Немалую роль в этом подъеме советского книголюбия играет быстро растущая библиофильская и экслибрисоведческая литература, привлекающая интерес широких масс читателей.
Эта библиофильская литература внесла и продолжает вносить в историю советской культуры много ценных сведений о книгах, журналах, газетах, альманахах, типографах, издателях, библиотекарях, библиофилах и т. д. Библиофилы-краеведы обнаруживают редчайшие издания периода гражданской войны или времени Великой Отечественной войны, — порою существенные для истории революционного или партизанского движения, в особенности краевого или областного. Большой интерес представляют обнаруживаемые библиофилами многочисленные сведения о книгах русских, дореволюционных и советских, или зарубежных писателей с их дарственными надписями (автографами) или с дарственными надписями, сделанными им другими лицами. Благодаря публикации таких сведении в печати историки и историки литературы получают полезные биографические указания, касающиеся исторических и литературных деятелей. Подобные автографы, в особенности, если они датированы, дают авторитетные биографические, — даже автобиографические, — свидетельства, уточняющие наши знания жизненного пути и литературных связей писателей.
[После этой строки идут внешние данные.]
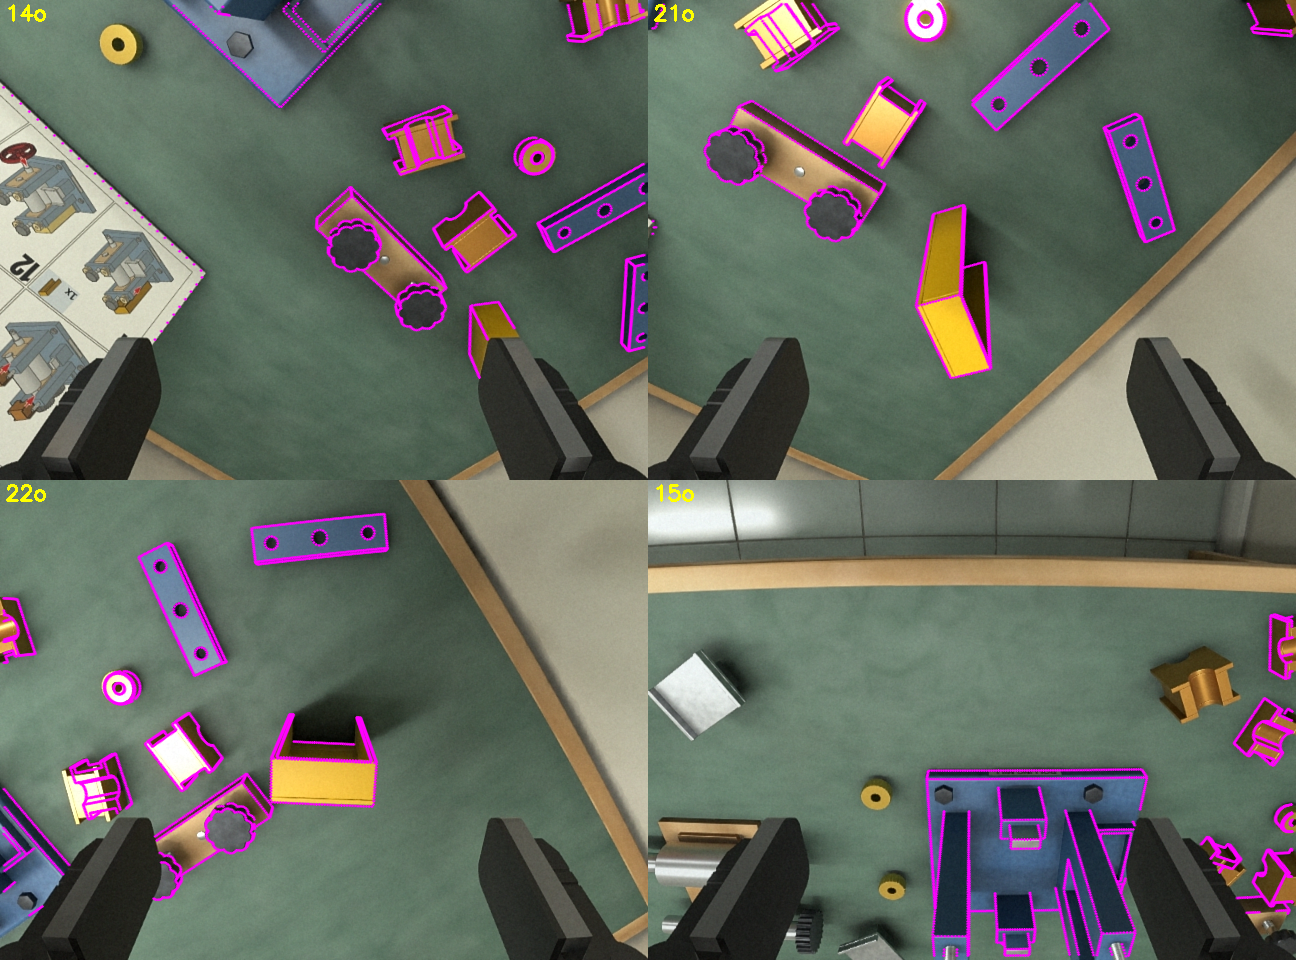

Возвращаясь к вопросу об особенностях советского библиофильства, проявившихся с самого его возникновения, следует особенно отметить его обращение к современной книге, к современному искусству книги. Характерной чертой дореволюционного русского библиофильства была его враждебность к книге нового времени и культ книги первой половины XIX в. Александр Блок в своем дневнике 1912 г. правильно связывал это с политической реакцией того времени: «Дни у букинистов — дрянное племя: от циничной глупости и грубости маленькой лавчонки — до сумасшедшего г-на Соловьева (букиниста), желающего показать, что русские двадцатые (и другие) годы были „возрождением“ (!!!), — печатающего свой „Русский библиофил“ с сумасшедшей роскошью, которую порождает только реакция, — шаг небольшой» (17).
Эту враждебность дореволюционных библиофилов к современной им книге лучше всего иллюстрирует поразительный эпизод, когда правление Кружка любителей русских изящных изданий отвергло — как «декадентские» — иллюстрации А. Н. Бенуа к «Медному всаднику» Пушкина, выполненные художником по заказу председателя Кружка В. А. Верещагина, и книга не была напечатана (14).
Советские библиофильские организации 20-х годов, и в особенности Русское общество друзей книги, в составе которого находились искусствоведы, специалисты по искусству книги В. Я. Адарюков, А. А. Сидоров, П. Д. Эттингер, Д. С. Айзенштадт, сыграли большую положительную роль в развитии советской книжной графики тех и последующих лет. В Ленинграде подобную же роль играло Ленинградское общество библиофилов, во главе с искусствоведами Э. Ф. Голлербахом, П. Е. Корниловым и др. В Казани в те же годы действовала «казанская школа» искусствоведов во главе с П. М. Дульским и упомянутым П. Е. Корниловым.